To solve the differential equation \[ (2x - 4y + 6) \, dx + (x + y - 3) \, dy = 0, \] we can rewrite it in the standard form: \[ M(x, y) \, dx + N(x, y) \, dy = 0, \] where \( M(x, y) = 2x - 4y + 6 \) and \( N(x, y) = x + y - 3 \). Next, we check if the equation is exact by calculating the partial derivatives: \[ \frac{\partial M}{\partial y} = \frac{\partial}{\partial y}(2x - 4y + 6) = -4, \] \[ \frac{\partial N}{\partial x} = \frac{\partial}{\partial x}(x + y - 3) = 1. \] Since \( \frac{\partial M}{\partial y} \neq \frac{\partial N}{\partial x} \), the equation is not exact. To make it exact, we can look for an integrating factor. A common approach is to check if the integrating factor depends only on \( x \) or \( y \).

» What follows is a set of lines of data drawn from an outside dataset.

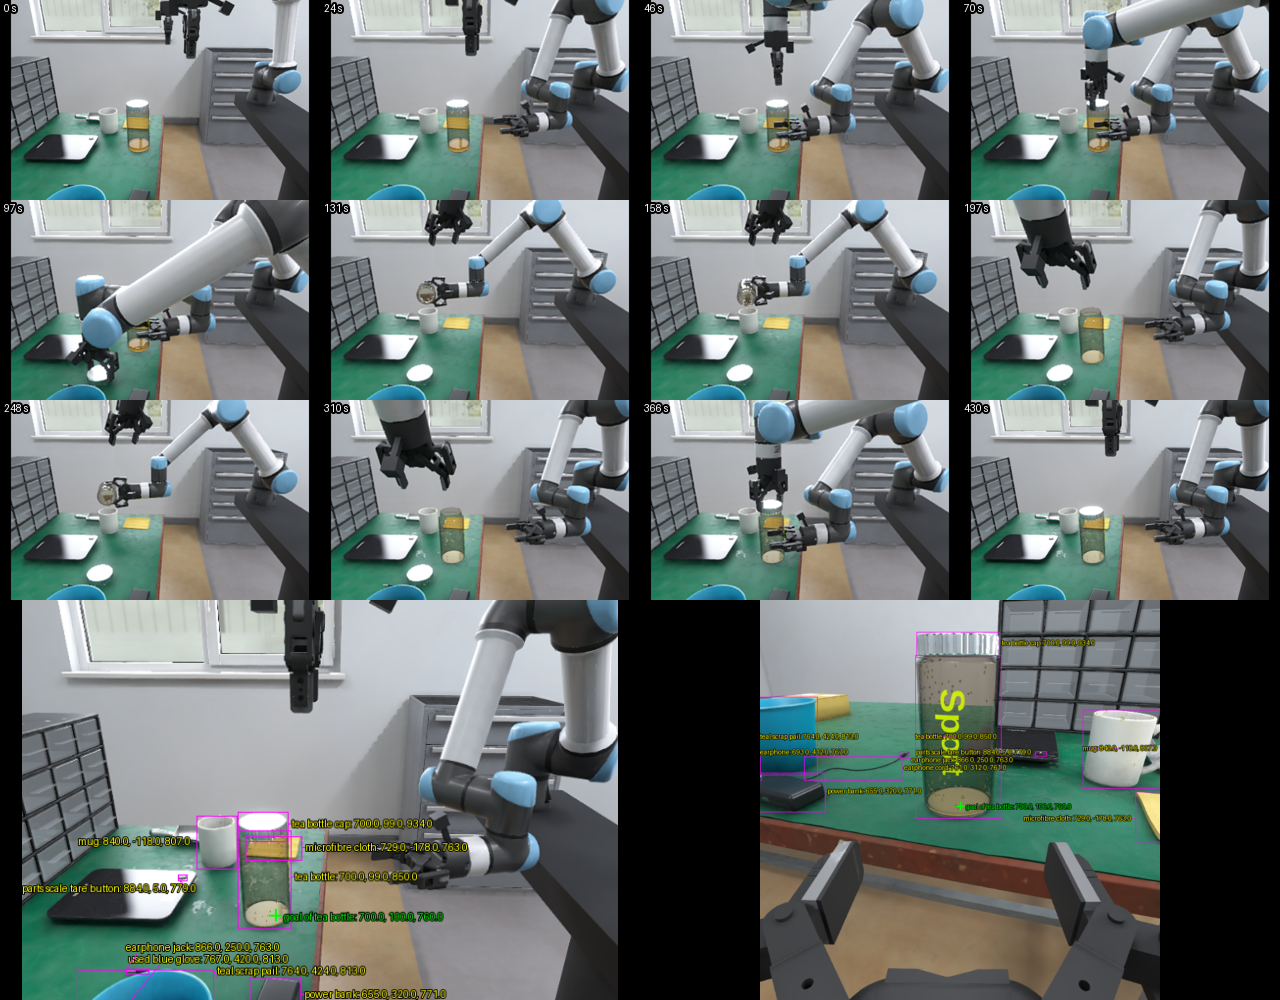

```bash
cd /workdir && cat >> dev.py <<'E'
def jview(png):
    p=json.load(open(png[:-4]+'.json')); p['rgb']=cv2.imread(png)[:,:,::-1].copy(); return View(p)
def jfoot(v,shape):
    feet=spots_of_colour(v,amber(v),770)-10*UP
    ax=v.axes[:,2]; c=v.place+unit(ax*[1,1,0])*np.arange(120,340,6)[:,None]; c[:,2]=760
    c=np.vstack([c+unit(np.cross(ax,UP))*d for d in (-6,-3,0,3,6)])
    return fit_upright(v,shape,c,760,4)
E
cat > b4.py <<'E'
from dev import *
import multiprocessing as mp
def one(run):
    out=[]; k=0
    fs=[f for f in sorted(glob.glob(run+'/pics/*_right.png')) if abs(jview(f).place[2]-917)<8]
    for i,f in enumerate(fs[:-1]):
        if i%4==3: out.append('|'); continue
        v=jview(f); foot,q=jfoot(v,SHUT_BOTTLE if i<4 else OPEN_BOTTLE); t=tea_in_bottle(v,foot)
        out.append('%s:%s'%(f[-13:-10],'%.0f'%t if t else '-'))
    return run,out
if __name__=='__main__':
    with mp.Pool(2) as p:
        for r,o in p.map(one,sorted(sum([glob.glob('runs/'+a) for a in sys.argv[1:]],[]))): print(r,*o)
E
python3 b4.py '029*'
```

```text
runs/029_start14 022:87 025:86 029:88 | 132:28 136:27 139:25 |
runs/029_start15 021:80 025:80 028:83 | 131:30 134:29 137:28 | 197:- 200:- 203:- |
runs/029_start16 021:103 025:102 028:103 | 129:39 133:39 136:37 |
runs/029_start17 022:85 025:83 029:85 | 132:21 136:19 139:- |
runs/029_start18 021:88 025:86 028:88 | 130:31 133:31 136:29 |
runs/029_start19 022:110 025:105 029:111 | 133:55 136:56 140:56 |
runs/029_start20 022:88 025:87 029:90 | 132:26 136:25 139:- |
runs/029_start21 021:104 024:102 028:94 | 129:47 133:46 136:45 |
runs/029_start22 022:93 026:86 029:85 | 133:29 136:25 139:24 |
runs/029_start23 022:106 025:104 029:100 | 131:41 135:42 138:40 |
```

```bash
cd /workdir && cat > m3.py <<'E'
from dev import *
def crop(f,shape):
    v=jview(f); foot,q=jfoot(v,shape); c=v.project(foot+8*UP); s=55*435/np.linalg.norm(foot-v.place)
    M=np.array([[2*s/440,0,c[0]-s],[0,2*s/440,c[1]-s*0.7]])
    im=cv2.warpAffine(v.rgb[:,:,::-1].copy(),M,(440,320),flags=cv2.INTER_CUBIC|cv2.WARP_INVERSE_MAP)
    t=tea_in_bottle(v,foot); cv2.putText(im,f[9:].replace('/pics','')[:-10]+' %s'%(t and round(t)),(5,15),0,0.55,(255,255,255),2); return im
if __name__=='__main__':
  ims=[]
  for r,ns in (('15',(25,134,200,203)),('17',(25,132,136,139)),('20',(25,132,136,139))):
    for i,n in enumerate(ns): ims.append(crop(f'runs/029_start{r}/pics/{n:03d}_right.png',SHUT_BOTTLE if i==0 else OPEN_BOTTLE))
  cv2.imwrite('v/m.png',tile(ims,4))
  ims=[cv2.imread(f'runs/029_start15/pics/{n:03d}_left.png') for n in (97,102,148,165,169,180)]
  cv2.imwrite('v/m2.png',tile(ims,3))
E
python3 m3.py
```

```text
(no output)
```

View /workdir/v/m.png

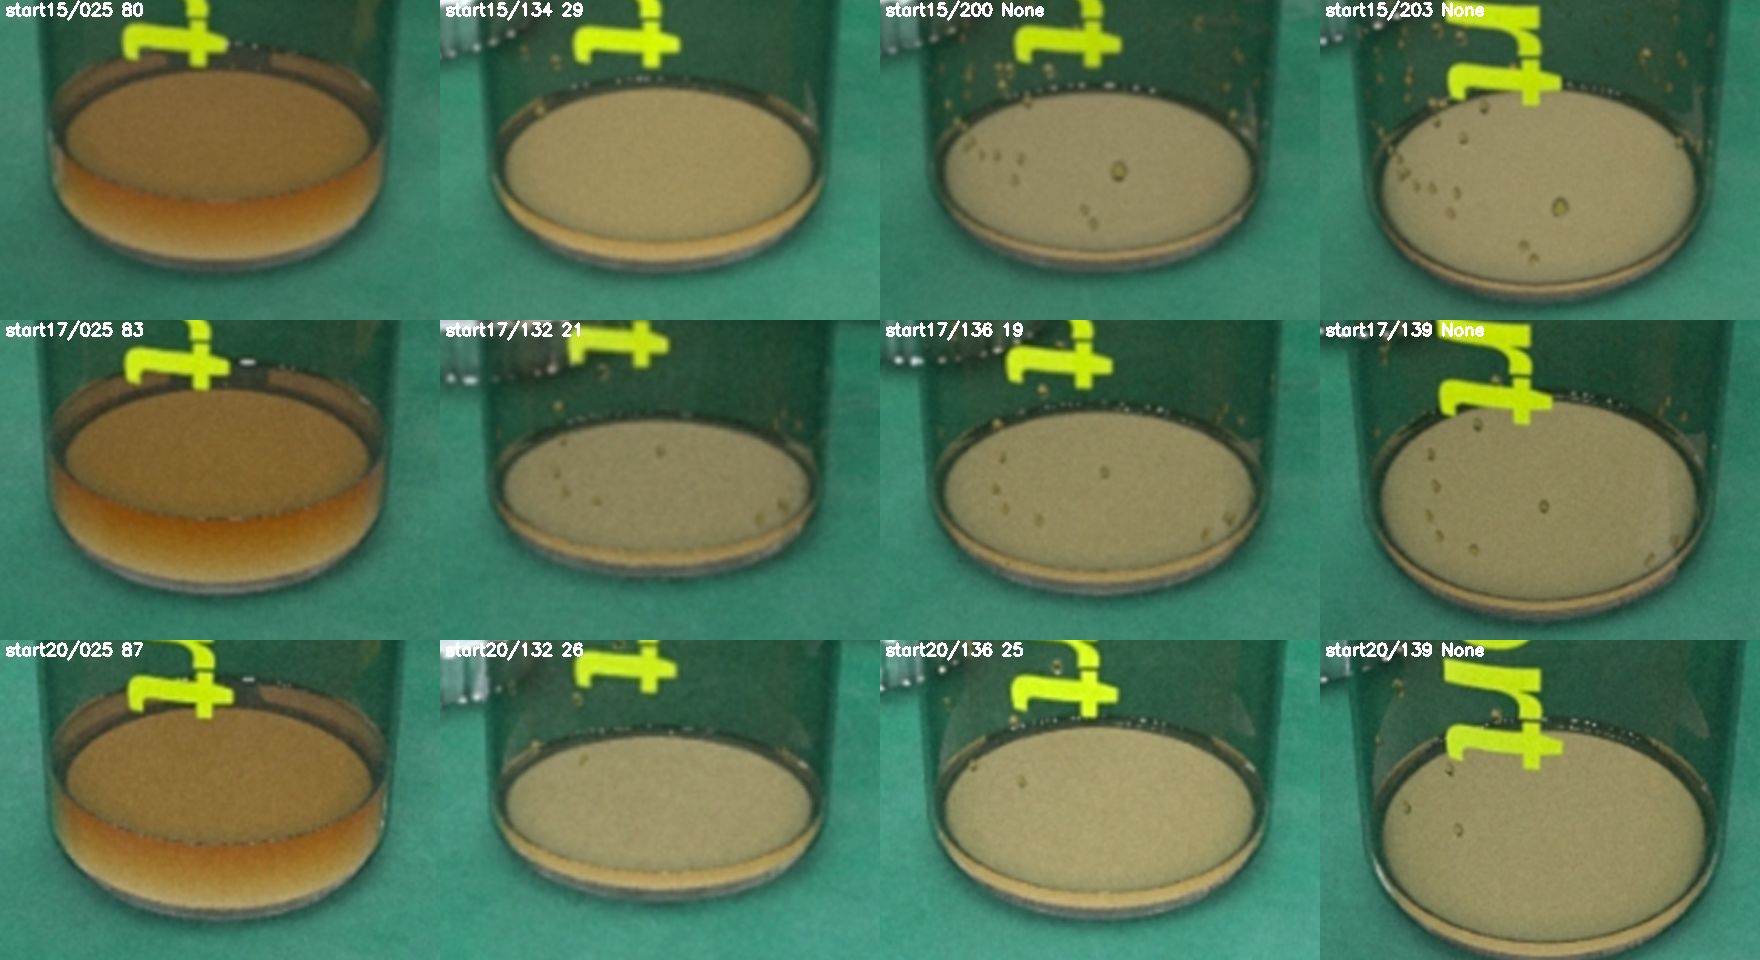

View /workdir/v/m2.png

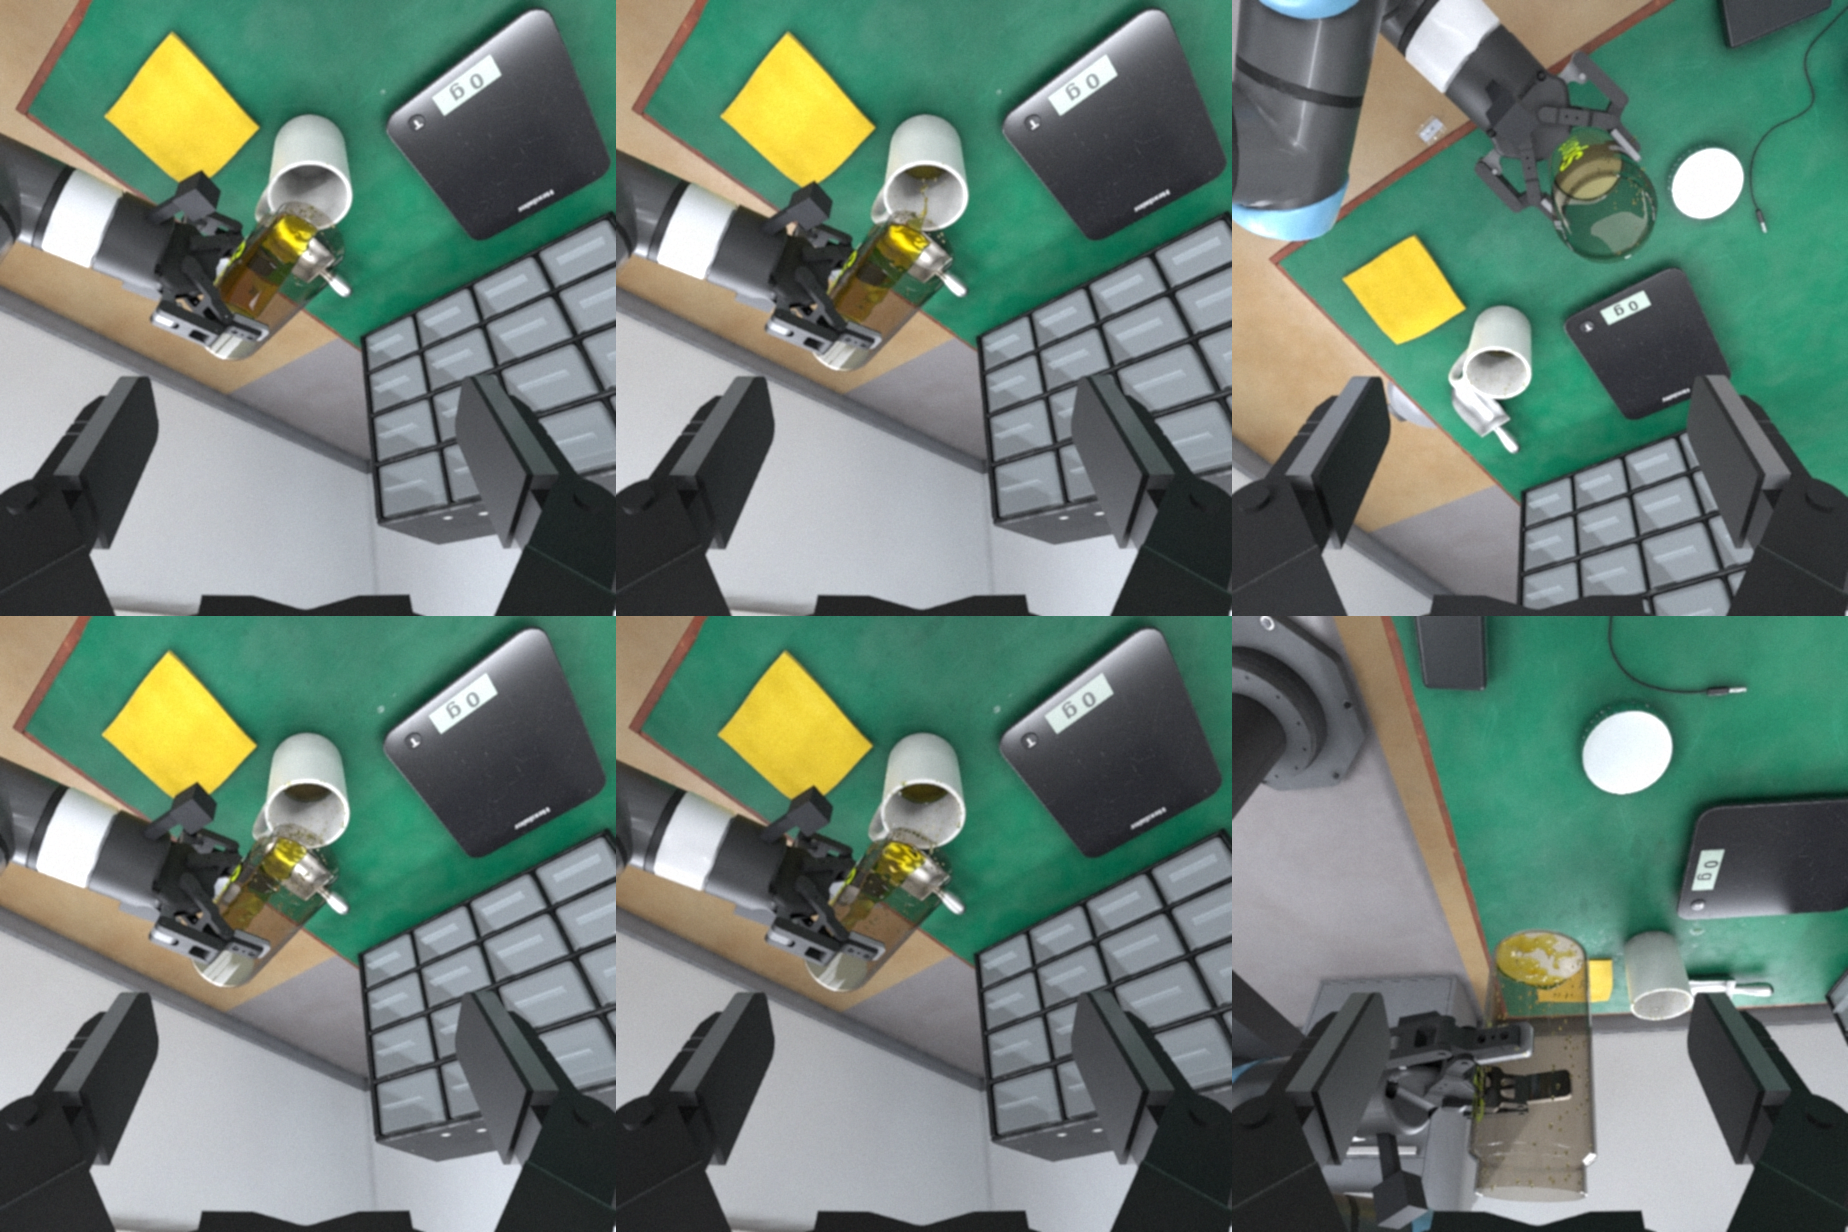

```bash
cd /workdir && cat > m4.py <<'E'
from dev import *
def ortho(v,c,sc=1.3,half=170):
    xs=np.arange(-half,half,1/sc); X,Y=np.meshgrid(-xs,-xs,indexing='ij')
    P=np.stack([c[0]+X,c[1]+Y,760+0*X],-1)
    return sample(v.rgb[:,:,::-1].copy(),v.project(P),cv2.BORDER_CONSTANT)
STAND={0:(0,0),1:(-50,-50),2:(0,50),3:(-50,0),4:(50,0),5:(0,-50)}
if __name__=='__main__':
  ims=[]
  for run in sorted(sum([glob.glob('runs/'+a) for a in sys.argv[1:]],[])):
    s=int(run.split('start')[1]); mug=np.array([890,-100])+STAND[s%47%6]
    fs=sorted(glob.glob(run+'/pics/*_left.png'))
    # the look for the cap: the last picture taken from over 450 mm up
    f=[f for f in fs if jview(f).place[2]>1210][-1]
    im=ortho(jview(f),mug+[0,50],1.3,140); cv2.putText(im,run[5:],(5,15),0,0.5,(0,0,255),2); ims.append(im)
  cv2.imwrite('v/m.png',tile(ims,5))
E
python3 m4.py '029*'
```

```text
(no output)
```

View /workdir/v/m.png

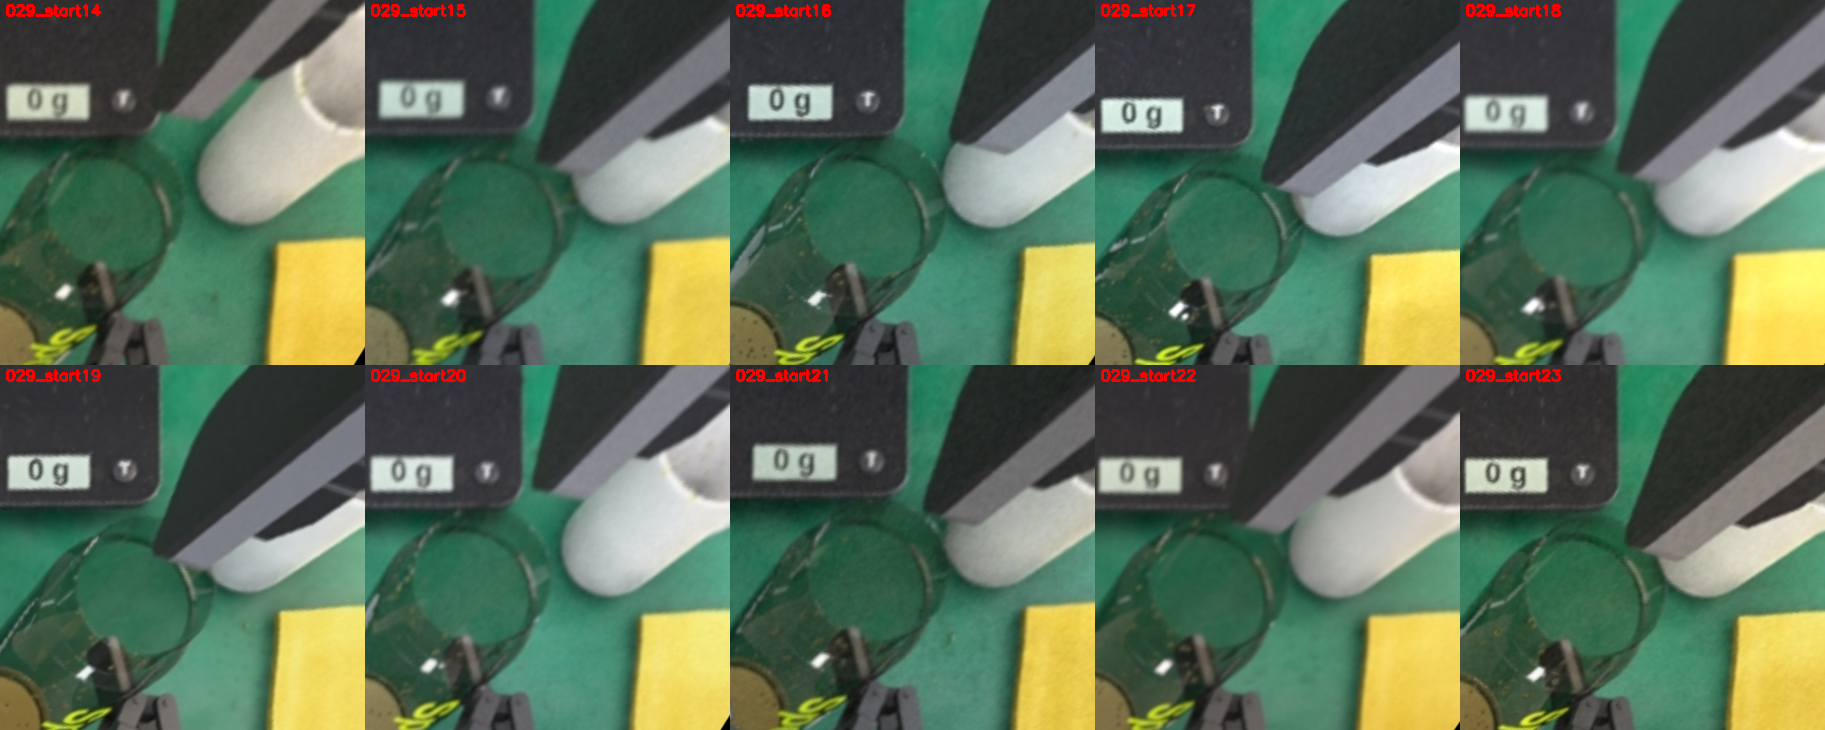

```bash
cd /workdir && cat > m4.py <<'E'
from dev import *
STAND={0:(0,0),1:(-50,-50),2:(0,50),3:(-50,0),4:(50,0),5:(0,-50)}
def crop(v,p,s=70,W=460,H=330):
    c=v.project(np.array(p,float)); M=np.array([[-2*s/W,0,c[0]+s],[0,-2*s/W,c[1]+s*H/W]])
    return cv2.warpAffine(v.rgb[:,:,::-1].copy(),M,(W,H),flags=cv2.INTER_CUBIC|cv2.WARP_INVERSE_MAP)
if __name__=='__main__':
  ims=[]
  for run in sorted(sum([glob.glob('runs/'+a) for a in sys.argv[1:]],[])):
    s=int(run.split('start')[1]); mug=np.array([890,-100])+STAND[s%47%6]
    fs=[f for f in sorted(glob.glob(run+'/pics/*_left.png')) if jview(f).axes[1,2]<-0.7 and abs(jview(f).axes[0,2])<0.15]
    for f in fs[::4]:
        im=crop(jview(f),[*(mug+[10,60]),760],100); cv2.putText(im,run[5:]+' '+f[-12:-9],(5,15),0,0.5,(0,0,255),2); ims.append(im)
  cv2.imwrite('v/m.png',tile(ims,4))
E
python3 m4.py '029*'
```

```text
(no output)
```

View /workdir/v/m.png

We can use the formula for the integrating factor \( \mu(y) \): \[ \mu(y) = \frac{\frac{\partial M}{\partial y} - \frac{\partial N}{\partial x}}{N}. \] Calculating this gives: \[ \mu(y) = \frac{-4 - 1}{x + y - 3} = \frac{-5}{x + y - 3}. \] This does not depend only on \( y \), so we will try an integrating factor that depends on \( x \): \[ \mu(x) = \frac{\frac{\partial N}{\partial x} - \frac{\partial M}{\partial y}}{M}. \] Calculating this gives: \[ \mu(x) = \frac{1 - (-4)}{2x - 4y + 6} = \frac{5}{2x - 4y + 6}. \] This also does not yield a simple integrating factor. Instead, we can try to find a solution directly by separating variables or using another method. Rearranging the original equation gives: \[ \frac{dy}{dx} = -\frac{M}{N} = -\frac{2x - 4y + 6}{x + y - 3}. \] This is a separable equation, but it may be complex to separate directly. Instead, we can try to find a solution by inspection or substitution. Let's try a substitution \( v = y - kx \) for some constant \( k \). After some trials, we can find that the solution can be expressed in terms of implicit functions or parametric forms. To summarize, the equation is not exact, and finding an integrating factor is complex. A numerical or graphical method may be more suitable for specific solutions. If you have a specific method in mind or further constraints, please let me know!